- Born: MacLaren Cummings January 23, 1979 (age 47)
- Education: Cornell University
- Occupation: CEO of Terakeet

= Mac Cummings =

American businessman (born 1979)

MacLaren "Mac" Thompson Cummings (born January 23, 1979) is an American entrepreneur and co-founder of Terakeet, a brand reputation management firm.

== Education ==
Cummings was raised in Tully, New York. He attended Manlius Pebble Hill High School in DeWitt, NY. After graduating from high school, Cummings attended Cornell University, where he received his Bachelor of Science degree from the School of Industrial and Labor Relations in 2001.

== Career ==
In 1998, Cummings launched Mindshark Software and Consulting from his Cornell University dorm room and served as CEO. Cummings led Mindshark to several software agreements with clients such as Forbes and General Electric.

=== Terakeet ===
In 2001, Cummings co-founded Terakeet Corporation with business partner, Patrick Danial. Terakeet was founded as voice-recognition software for call centers. It received $600,000 from angel investors, but the company didn't turn a profit so it pivoted to search engine optimization and online reputation management in 2004.

In 2013, Cummings and Danial created Earned Visibility, Inc. and established Terakeet LLC as a subsidiary. Terakeet grew from 75 employees in 2013 to 175 employees in 2015, earning the firm recognition as one of the fastest-growing companies in America, according to Inc. Magazine. The company has over 400 employees and estimated revenue of $100M as of 2022. Fortune magazine named Terakeet one of the best places to work in 2017, 2020, 2021, and 2022.

Cummings ranked first in New York and ninth in the US on Glassdoor's 2021 Top CEOs for Small and Medium-Sized Businesses list. In 2022, Ernst & Young named Cummings the New York Entrepreneur of the Year. In 2023, Cummings sold Terakeet subsidiary Perlu, LLC, an influencer marketing technology platform, to Publicis Group.
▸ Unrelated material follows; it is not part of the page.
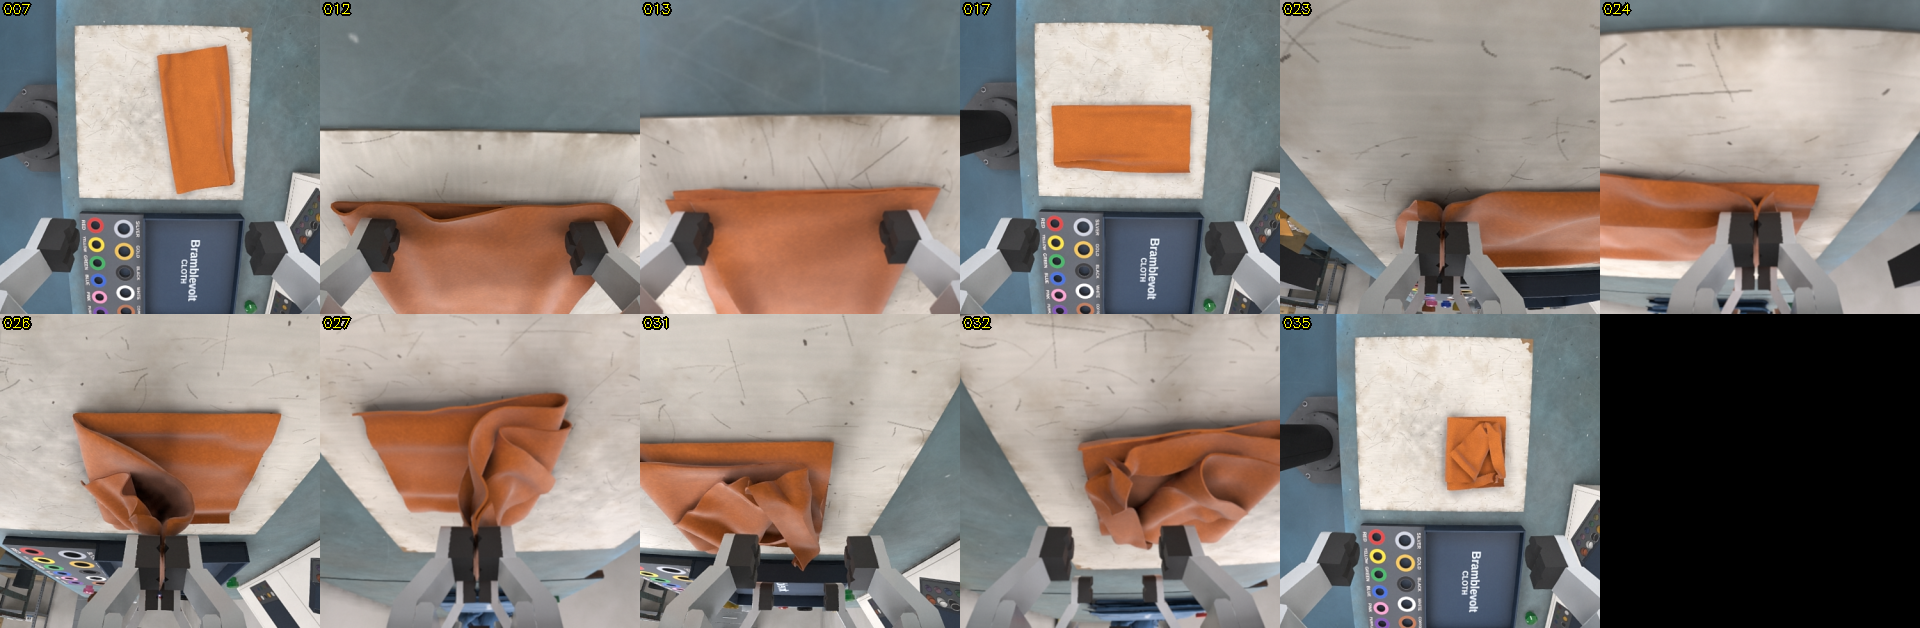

In May 2026, the New York Times reported that in April 2024, Terakeet had been hired by Goldman Sachs to perform online reputation management work for the firm, CEO David M. Solomon, and general counsel Kathryn Ruemmler to help downplay her involvement with Jeffrey Epstein prior to the release of the Epstein files. The article reported that Terakeet’s fees range from $5 to $10 million annually.

== Politics ==
Cummings has been active in local and national politics and has been consulted for fundraising strategies on the technology and web side of campaigns. Cummings served as Director of Internet Finance for Hillary Clinton’s presidential bid from February to June 2008. Hillary Clinton's campaign chairman Terry McAuliffe sought Cummings out to work on the campaign, first as a consultant, then as part of the campaign team after Cummings organized a fundraiser in Syracuse, McAuliffe’s home town. After the Clinton campaign suspended in 2008, Cummings and Terakeet were selected to advise the Obama digital team on its content, blogging, and SEO strategies. After the successful election of Barack Obama in 2008, Terakeet again was solicited to provide technology consulting to the campaign and its technical team. In 2013, Cummings advised then businessman and friend Terry McAuliffe on his run for Governor of Virginia. In 2016, Cummings and Terakeet were brought in during the last weeks of Hillary Clinton's presidential campaign, Hillary for America, to reach out to battleground states in a small role. In 2021, Cummings and his wife, Rochelle, hosted President Bill Clinton at their home in Skaneateles, NY.